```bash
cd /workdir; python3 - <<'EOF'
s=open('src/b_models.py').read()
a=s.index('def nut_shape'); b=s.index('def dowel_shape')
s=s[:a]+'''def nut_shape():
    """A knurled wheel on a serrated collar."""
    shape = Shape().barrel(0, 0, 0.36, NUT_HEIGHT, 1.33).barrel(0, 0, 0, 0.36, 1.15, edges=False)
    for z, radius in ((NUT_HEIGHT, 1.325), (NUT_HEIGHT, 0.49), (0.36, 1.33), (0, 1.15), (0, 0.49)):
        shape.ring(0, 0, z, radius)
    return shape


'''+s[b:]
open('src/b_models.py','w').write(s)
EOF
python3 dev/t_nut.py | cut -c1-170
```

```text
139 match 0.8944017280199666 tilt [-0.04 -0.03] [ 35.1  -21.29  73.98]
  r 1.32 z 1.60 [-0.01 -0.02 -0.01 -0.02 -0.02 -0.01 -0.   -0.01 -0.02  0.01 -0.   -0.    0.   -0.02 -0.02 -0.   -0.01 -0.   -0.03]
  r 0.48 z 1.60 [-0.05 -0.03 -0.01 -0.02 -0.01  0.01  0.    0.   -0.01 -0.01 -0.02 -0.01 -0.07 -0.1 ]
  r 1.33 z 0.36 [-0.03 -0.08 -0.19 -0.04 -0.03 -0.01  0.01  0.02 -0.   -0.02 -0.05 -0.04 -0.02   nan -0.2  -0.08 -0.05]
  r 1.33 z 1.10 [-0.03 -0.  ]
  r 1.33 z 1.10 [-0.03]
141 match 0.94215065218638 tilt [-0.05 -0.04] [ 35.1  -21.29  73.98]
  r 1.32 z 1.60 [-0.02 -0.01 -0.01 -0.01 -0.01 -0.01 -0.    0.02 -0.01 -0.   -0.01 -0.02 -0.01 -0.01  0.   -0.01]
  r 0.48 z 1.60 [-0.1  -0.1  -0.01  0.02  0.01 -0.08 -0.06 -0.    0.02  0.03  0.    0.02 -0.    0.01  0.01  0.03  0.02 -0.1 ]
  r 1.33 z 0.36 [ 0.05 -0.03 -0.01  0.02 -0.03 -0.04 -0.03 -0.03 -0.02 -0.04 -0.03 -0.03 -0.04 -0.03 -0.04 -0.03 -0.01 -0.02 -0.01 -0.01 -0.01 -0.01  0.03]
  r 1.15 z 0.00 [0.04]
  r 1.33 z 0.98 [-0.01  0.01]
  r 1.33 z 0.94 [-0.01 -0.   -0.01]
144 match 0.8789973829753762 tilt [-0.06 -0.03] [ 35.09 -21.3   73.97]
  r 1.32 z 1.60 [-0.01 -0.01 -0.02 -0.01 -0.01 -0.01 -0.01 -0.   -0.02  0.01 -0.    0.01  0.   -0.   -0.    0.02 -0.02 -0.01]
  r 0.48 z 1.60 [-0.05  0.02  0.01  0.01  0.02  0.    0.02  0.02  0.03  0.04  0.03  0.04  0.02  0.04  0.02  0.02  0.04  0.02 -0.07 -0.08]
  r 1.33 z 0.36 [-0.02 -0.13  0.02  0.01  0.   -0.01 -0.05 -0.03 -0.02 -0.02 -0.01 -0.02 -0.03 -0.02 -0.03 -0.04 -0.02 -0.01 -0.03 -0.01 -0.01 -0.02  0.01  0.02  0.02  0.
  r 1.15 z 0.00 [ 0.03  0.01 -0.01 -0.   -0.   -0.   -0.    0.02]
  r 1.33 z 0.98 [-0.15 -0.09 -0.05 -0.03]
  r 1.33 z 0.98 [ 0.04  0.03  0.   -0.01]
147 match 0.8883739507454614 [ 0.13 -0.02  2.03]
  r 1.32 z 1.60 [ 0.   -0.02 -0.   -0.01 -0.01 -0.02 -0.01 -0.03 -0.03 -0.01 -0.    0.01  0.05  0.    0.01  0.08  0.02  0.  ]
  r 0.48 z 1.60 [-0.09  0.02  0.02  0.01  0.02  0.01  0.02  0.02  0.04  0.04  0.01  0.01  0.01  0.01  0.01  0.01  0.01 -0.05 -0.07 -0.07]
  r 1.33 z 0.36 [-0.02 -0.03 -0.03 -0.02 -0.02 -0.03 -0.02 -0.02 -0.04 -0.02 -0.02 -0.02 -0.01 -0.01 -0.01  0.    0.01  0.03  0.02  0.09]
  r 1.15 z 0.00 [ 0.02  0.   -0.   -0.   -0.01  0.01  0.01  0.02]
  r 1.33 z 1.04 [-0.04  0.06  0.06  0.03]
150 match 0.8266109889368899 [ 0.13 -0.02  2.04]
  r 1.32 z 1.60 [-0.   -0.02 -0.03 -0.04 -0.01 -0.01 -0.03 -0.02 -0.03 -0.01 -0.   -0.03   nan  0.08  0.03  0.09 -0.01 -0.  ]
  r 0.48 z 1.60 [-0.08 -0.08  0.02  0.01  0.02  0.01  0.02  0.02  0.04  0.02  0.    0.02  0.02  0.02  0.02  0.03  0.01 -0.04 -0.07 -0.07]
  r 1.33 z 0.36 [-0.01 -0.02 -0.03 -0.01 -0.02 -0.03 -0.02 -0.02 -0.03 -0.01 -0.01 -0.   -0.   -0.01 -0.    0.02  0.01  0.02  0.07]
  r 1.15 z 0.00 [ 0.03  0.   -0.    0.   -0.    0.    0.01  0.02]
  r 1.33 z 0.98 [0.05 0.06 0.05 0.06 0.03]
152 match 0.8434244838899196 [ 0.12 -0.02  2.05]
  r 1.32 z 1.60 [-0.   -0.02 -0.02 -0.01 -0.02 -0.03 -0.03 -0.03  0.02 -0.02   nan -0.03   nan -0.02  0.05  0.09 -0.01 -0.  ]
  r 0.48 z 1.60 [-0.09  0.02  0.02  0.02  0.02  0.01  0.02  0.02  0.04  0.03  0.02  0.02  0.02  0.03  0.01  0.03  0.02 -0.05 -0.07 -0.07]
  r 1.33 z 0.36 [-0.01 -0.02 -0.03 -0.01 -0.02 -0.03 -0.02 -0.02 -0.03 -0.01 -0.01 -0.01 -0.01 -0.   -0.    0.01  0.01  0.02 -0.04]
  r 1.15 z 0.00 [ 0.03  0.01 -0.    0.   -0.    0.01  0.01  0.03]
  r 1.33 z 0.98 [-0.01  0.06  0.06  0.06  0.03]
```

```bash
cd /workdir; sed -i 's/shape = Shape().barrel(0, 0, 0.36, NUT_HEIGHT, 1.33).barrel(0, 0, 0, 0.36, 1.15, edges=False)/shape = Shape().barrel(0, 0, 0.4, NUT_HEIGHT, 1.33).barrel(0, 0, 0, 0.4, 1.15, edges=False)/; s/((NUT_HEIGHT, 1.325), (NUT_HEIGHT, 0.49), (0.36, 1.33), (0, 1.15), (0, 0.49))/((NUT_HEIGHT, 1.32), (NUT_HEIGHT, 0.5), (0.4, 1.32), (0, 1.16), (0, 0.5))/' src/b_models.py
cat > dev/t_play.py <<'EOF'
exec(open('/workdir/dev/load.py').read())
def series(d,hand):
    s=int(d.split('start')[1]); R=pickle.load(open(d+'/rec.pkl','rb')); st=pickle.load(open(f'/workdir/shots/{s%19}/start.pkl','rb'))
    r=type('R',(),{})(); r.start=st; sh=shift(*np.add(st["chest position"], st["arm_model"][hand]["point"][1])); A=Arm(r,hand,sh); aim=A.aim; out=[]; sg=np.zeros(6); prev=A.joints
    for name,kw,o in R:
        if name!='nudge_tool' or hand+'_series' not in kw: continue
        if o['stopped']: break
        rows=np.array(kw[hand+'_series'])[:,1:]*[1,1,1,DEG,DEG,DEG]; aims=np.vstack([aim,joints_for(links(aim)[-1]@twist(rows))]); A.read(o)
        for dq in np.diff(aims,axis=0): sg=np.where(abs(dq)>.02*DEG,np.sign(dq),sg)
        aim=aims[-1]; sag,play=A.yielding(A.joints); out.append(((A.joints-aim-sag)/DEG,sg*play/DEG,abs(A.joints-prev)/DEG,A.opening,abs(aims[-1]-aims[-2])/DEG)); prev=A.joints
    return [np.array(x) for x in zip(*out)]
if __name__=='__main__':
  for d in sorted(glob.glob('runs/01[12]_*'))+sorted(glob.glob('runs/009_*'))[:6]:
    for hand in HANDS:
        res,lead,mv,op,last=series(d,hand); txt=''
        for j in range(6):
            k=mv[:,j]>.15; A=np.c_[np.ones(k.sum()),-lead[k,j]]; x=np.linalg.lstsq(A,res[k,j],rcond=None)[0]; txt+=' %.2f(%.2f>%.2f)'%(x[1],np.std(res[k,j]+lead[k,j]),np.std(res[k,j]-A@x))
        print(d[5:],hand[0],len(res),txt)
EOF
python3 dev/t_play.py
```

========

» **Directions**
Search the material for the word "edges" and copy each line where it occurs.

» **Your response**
    shape = Shape().barrel(0, 0, 0.36, NUT_HEIGHT, 1.33).barrel(0, 0, 0, 0.36, 1.15, edges=False)
cd /workdir; sed -i 's/shape = Shape().barrel(0, 0, 0.36, NUT_HEIGHT, 1.33).barrel(0, 0, 0, 0.36, 1.15, edges=False)/shape = Shape().barrel(0, 0, 0.4, NUT_HEIGHT, 1.33).barrel(0, 0, 0, 0.4, 1.15, edges=False)/; s/((NUT_HEIGHT, 1.325), (NUT_HEIGHT, 0.49), (0.36, 1.33), (0, 1.15), (0, 0.49))/((NUT_HEIGHT, 1.32), (NUT_HEIGHT, 0.5), (0.4, 1.32), (0, 1.16), (0, 0.5))/' src/b_models.py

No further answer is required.